The big picture: Describe your vision for a game-changing future technology. Why is it new? What difference would it make for Europe's economy, society and citizens?

There exists no disease-modifying therapy for Alzheimer’s disease.  All approaches to treatment of advanced Alzheimer’s have failed, in part due to irreversible damage to parts of the brain that are associated with memory.  Focus in Alzheimer’s research is therefore shifting from treatment of advanced disease to early detection of markers of disease combined with early therapeutic intervention of high-risk individuals.  In order to do so, novel, extremely sensitive methods are required to detect disease markers ten to twenty years before the onset of cognitive decline.  One promising candidate for such a disease marker is amyloid-beta, a peptide that forms aggregates and accumulates in the form of senile plaques in the brain of Alzheimer’s patients.  The presence of these amyloid plaques is indeed one of the hallmarks of the disease, as described by Dr. Alois Alzheimer more than 100 years ago.

The latest research in the field of Alzheimer’s disease and amyloid-beta shows that small soluble oligomers of amyloid-beta are the most neurotoxic forms of amyloids.  These oligomers appear, however, in various sizes and shapes and it is clear that both characteristics influence their toxicity.  Therefore, there exists an urgent need for sensitive detection of amyloids in biofluids with the capability to determine exactly the shape and size of each amyloid aggregate.  Fulfilling this requirement is an extremely challenging problem because amyloid-beta exists in all sizes and shapes starting from monomers and ending with long fibers.  Due to this extreme heterogeneity in size and shape, no existing analytical technique is able to characterize small quantities of aggregated amyloids in biological solutions with adequate detail, sensitivity, and speed.  What makes matters worse, is that amyloid aggregation is time-dependent such that samples containing amyloids changes over time, likely loosing diagnostic information unless freshly obtained patient samples can be analyzed before these changes occur.

The work needed: What are the main breakthroughs that a proactive initiative on this would need to achieve? What range of disciplines and stakeholders should be involved?

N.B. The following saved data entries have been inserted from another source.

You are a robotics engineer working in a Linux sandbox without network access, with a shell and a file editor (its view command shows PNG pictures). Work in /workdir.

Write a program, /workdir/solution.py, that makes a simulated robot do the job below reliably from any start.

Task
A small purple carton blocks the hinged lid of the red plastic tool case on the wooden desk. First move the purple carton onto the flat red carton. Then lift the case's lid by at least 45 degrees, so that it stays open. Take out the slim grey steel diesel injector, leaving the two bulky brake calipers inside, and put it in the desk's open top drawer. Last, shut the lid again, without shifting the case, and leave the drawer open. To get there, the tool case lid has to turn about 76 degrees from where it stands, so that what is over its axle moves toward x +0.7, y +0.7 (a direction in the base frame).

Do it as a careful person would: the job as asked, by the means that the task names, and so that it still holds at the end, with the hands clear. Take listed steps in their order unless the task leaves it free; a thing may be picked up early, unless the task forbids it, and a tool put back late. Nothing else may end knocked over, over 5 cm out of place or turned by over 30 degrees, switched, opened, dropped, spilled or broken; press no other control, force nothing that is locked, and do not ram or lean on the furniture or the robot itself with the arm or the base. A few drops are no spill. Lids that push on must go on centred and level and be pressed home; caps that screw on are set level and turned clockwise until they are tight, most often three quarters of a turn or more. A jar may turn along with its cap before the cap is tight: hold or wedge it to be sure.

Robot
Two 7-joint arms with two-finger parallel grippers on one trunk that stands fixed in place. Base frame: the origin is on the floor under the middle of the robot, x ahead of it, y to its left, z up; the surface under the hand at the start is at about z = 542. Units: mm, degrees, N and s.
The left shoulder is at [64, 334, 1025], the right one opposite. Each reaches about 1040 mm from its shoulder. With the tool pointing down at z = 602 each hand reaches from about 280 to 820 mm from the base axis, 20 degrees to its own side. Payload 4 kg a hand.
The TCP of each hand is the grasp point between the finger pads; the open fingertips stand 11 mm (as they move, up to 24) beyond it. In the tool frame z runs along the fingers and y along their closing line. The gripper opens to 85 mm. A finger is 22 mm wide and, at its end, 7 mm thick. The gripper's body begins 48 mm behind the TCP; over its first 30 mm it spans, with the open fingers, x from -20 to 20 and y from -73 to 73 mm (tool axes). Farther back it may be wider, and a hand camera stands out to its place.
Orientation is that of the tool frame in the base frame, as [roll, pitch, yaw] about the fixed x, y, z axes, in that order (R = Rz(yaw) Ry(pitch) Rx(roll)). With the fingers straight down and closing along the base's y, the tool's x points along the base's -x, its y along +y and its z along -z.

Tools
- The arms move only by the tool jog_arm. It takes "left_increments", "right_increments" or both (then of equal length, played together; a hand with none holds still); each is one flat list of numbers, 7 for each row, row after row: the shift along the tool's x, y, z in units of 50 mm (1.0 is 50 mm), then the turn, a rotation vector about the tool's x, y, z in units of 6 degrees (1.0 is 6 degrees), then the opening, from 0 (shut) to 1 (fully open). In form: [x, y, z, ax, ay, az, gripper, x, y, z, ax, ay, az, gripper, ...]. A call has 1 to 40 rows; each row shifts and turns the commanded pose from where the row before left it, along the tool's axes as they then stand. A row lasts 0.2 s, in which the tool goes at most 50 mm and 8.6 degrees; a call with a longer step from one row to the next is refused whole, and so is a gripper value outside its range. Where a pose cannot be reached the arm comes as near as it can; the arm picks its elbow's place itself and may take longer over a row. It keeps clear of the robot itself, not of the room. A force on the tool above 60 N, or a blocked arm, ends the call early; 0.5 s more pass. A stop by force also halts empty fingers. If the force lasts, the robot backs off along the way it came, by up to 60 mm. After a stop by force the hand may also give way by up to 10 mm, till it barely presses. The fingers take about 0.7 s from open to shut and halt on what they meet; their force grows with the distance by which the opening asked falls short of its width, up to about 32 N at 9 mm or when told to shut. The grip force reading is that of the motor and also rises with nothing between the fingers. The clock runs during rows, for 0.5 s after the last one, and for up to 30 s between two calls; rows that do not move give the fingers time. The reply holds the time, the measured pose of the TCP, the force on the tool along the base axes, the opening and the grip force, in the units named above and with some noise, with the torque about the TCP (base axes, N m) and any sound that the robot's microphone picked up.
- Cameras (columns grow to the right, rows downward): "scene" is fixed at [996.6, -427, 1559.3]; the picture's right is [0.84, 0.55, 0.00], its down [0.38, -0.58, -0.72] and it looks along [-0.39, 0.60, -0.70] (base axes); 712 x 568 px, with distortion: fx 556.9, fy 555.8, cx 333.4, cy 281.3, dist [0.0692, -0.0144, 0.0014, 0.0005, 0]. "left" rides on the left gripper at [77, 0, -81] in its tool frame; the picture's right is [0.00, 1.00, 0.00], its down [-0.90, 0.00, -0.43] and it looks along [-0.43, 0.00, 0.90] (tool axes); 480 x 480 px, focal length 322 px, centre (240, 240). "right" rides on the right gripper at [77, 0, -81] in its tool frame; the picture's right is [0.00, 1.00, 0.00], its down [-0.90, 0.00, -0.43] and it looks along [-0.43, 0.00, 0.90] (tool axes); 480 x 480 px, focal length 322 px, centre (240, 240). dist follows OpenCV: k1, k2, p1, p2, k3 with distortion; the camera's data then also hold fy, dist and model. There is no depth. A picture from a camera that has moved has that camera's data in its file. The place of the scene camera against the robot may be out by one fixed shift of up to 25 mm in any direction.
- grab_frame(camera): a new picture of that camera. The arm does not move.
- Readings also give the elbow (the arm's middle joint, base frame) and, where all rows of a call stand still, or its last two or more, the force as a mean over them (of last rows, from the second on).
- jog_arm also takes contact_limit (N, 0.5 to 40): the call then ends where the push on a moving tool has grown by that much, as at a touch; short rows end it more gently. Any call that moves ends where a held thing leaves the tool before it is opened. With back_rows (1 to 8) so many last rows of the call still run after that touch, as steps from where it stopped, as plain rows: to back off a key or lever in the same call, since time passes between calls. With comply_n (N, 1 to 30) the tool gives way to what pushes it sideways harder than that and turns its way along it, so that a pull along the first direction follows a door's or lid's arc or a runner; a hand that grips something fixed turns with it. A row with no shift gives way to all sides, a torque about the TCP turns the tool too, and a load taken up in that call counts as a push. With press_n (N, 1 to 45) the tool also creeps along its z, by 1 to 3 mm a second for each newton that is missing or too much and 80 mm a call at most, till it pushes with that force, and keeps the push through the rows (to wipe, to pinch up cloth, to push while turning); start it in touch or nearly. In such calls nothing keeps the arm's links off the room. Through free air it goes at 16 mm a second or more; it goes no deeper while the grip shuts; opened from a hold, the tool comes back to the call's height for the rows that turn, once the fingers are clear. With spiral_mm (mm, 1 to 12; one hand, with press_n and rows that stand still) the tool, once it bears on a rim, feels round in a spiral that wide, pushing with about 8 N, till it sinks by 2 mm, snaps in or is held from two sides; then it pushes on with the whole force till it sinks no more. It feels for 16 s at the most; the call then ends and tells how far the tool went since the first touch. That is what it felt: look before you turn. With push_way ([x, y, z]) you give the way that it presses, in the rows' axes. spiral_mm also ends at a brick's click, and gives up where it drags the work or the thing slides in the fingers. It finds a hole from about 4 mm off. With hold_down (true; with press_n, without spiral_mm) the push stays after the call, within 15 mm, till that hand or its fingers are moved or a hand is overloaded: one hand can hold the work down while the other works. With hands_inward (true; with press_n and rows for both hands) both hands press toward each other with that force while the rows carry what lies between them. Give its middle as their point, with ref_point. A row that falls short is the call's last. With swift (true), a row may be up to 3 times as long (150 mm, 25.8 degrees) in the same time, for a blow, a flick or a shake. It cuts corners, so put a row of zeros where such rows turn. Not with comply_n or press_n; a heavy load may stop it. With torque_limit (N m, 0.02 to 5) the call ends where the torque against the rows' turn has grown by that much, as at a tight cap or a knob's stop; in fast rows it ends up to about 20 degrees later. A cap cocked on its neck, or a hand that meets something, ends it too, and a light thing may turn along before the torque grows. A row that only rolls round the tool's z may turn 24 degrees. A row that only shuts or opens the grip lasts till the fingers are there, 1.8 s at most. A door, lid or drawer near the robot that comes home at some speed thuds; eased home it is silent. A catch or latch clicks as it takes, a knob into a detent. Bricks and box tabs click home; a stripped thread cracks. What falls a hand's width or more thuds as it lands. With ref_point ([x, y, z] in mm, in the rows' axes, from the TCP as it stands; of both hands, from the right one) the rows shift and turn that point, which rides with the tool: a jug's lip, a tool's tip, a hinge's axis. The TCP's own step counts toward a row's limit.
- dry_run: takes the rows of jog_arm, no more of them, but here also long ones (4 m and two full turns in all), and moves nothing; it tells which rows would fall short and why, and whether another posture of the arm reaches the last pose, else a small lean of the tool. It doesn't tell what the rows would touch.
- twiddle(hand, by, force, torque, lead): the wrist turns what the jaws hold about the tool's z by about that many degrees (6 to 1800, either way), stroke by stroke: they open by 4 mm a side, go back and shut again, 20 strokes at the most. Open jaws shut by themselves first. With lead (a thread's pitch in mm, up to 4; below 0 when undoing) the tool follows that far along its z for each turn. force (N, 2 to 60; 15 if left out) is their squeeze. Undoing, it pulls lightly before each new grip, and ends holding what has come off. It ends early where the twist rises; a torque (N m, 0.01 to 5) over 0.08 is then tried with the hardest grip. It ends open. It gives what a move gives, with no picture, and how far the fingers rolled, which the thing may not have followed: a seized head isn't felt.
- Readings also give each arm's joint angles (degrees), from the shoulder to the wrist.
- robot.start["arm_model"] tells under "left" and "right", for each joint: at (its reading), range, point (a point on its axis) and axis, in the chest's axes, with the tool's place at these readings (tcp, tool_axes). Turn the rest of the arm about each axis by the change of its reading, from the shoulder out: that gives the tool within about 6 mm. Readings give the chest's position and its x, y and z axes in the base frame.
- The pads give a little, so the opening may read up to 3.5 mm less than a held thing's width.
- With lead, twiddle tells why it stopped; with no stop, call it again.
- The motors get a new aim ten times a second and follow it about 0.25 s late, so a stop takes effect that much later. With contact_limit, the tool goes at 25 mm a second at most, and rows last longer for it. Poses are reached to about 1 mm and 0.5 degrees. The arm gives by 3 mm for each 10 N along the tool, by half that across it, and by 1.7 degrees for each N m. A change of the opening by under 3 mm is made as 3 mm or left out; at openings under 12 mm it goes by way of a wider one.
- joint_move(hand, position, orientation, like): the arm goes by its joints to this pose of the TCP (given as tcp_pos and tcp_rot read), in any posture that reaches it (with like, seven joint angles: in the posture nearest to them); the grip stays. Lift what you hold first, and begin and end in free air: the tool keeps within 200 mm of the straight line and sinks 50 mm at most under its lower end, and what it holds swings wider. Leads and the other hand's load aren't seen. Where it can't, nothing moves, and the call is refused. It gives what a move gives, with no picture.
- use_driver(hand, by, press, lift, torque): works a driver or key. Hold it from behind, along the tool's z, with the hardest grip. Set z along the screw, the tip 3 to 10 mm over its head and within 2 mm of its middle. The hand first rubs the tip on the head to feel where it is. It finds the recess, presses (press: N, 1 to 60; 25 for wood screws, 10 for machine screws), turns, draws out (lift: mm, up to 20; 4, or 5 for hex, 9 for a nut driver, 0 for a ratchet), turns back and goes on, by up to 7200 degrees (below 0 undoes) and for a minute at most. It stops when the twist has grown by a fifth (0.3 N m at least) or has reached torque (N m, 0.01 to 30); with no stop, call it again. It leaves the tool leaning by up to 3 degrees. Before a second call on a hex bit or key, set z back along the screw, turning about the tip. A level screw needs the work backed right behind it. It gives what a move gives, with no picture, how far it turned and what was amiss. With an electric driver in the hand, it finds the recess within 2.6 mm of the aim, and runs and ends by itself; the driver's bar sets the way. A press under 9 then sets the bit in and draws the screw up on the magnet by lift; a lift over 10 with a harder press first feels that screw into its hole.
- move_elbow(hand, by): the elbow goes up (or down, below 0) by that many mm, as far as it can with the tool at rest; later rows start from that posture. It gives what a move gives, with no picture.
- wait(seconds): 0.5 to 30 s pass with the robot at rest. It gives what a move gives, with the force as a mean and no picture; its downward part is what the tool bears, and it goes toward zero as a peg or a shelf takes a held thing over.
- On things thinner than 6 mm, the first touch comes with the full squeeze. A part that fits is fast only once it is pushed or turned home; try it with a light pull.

What is therefore needed is a novel bioanalytical platform technology for rapid amyloid characterization on a single molecule and single aggregate level.  Only a technique capable of characterizing individual amyloid particles in high throughput will overcome the problem of heterogeneity in size and shape.  And only a solution-based, point-of-care diagnostic platform will be sufficiently fast to provide a meaningful assessment of the concentration of specific neurotoxic oligomers before ongoing aggregation destroys the disease-specific information content of the sample.

The opportunity: What makes you believe that, with suitable time and investment, this can be achieved? Are there developments in science or society that make it plausible? What will drive this to real innovation and impact?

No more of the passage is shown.